Cytokine expressions analysis of TNF-α, IL-1β, IL-6, IL-2, IL-10
In quantitative RT-PCR, significantly increased mRNA levels of TNF-α (HG vs NG: 2.18 ± 0.58 vs 1.00 ± 0.13, p < 0.05), IL-1β (HG vs NG: 2.80 ± 0.10 vs 1.00 ± 0.00, p < 0.05), and IL-6 (HG vs NG, 1.57 ± 0.09 vs 1.00 ± 0.29, p<0.05), were observed in HG compared to NG. This hyperoxia-induced increase in mRNA expression of these cytokines were significantly attenuated in D2 and D3. TNF-α: D2 vs HG, 0.69 ± 0.13 vs 2.18 ± 0.58, p < 0.001; D3 vs HG, 1.95 ± 0.42 vs 2.18 ± 0.58, p < 0.05 (Fig. 5a), IL-1β : D1 vs HG, 0.52 ± 0.09 vs 2.80 ± 0.10, p < 0.05; D2 vs HG, 2.80 ± 0.10 vs 1.03 ± 0.39, p < 0.05; D3 vs HG, 0.86 ± 0.15 vs 2.80 ± 0.10, p < 0.05 (Fig.5b) and IL-6 :D1 vs HG, 0.81 ± 0.02 vs 1.57 ± 0.09, p < 0.05; D2 vs HG, 0.67 ± 0.32 vs 1.57 ± 0.09, p < 0.05; D3 vs HG, 1.24 ± 0.01 vs 1.57 ± 0.09, p < 0.05), but not in D1 (Fig.5c). Hyperoxia-induced decreased in mRNA expression of IL-10 were significantly increased in D1 and D3. D1 vs HG, 0.24 ± 0.02 vs 0.65 ± 0.15, p < 0.05; D3 vs HG, 2.27 ± 0.15 vs 0.65 ± 0.15, p < 0.05 and IL-2 : D3 vs HG, 2.24 ± 0.41 vs 0.20 ± 0.05, p < 0.05 but not in D2 (Fig. 5d) and IL-10: D2 vs HG, 0.65 ± 0.03 vs 0.65 ± 0.15, p > 0.05) (Fig.5e).

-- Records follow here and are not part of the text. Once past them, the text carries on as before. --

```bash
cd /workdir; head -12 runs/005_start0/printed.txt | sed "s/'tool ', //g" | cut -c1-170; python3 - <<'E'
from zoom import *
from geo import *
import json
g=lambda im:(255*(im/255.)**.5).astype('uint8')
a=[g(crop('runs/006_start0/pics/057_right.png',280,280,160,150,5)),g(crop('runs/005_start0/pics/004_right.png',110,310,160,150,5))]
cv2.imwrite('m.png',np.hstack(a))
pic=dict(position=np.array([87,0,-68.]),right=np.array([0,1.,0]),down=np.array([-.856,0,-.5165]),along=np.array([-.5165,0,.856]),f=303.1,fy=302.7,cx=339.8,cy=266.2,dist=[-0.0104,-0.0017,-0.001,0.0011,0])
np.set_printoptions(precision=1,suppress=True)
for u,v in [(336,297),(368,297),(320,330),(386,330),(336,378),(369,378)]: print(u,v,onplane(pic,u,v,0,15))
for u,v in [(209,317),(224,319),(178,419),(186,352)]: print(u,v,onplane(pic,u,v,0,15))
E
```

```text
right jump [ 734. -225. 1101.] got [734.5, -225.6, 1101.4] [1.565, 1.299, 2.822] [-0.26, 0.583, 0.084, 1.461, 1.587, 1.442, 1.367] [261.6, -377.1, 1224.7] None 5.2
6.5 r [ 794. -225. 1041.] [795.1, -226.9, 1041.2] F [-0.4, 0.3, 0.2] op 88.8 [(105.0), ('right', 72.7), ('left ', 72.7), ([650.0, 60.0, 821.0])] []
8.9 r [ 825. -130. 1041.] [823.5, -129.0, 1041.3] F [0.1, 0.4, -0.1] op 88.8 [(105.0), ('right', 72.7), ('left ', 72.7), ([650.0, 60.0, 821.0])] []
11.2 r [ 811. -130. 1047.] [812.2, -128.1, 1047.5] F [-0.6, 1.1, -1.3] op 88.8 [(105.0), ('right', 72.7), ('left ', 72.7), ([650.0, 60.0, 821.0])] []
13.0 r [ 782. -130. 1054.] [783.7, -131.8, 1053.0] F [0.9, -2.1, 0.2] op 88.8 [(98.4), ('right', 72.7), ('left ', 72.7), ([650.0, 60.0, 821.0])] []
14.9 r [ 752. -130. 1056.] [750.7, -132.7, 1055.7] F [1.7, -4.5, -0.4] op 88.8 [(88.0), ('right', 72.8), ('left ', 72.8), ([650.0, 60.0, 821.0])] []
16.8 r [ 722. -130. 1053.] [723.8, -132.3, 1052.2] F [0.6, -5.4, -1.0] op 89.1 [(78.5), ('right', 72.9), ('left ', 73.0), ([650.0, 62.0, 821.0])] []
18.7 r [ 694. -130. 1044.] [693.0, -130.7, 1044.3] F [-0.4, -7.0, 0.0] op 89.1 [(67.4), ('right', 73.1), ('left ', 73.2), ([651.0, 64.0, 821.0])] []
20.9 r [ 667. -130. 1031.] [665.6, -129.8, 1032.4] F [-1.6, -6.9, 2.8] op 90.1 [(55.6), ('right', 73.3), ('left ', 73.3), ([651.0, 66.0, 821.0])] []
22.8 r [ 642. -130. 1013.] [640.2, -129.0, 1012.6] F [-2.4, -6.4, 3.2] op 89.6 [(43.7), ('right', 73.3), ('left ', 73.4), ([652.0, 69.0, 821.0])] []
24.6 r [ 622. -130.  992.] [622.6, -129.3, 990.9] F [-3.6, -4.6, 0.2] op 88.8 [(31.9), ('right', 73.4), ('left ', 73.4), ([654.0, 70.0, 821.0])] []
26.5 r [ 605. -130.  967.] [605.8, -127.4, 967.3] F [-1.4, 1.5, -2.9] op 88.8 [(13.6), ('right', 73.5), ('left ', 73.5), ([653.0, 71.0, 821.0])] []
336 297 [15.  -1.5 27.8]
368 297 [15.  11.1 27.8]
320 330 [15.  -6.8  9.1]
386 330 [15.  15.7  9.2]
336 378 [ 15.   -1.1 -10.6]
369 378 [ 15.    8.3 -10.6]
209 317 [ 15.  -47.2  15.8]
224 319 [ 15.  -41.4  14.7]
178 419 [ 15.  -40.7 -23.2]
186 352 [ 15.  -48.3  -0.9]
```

Cytosolic expression of growth factors MMP9, TGF-β and VEGF
Since vascular remodeling and growth reactivation are the main routine to alleviate hyperoxia induced lung injury [7,17]. We systematically examined the protein expression levels of the corresponding cytokines. We observed significantly increased level of MMP9: HG vs NG, 9.14 ±1.16 vs 2.20 ± 1.04, p < 0.05 (Fig. 6a, left panels) and TGF-β (HG vs NG, 19.37 ± 4.08 vs 7.14 ± 0.12, p<0.05 (Fig.6a, middle panels), and decreased level of VEGF were observed in HG: HG vs NG, 8.17 ± 1.07 vs 10.40 ± 0.11, p > 0.05 (Fig.6a, right panels). This hyperoxia-induced increase regarding vascular remodeling of these cytokines were significantly attenuated in D1, D2 and D3 (MMP9, D1 vs HG, 1.18 ± 0.15 vs 9.14 ± 1.16, p < 0.05; D2 vs HG, 1.55 ± 0.74 vs 9.14 ± 1.16, p < 0.05;D3 vs HG, 1.95 ± 0.15 vs 9.14 ±1.16, p < 0.05; TGF-β, D1 vs HG, 2.77 ± 1.35 vs 19.37 ± 4.08, p < 0.05;D2 vs HG, 0.50 ± 0.38 vs 19.37 ± 4.08, p < 0.05; D3 vs HG: 7.19 ± 7.18 vs 19.37 ± 4.08, p < 0.05). Hyperoxia-induced abrogation in VEGF were significantly increased in D3 (VEGF, D3 vs HG, 18.29 ± 1.30 vs 8.17 ± 1.07, p < 0.05), but not in D1 and D2 (VEGF, D1 vs HG, 4.58 ± 1.10 vs 8.17 ± 1.07, p > 0.05; D2 vs HG, 7.06 ± 2.35 vs 8.17 ± 1.07, p > 0.05) (Fig.6b).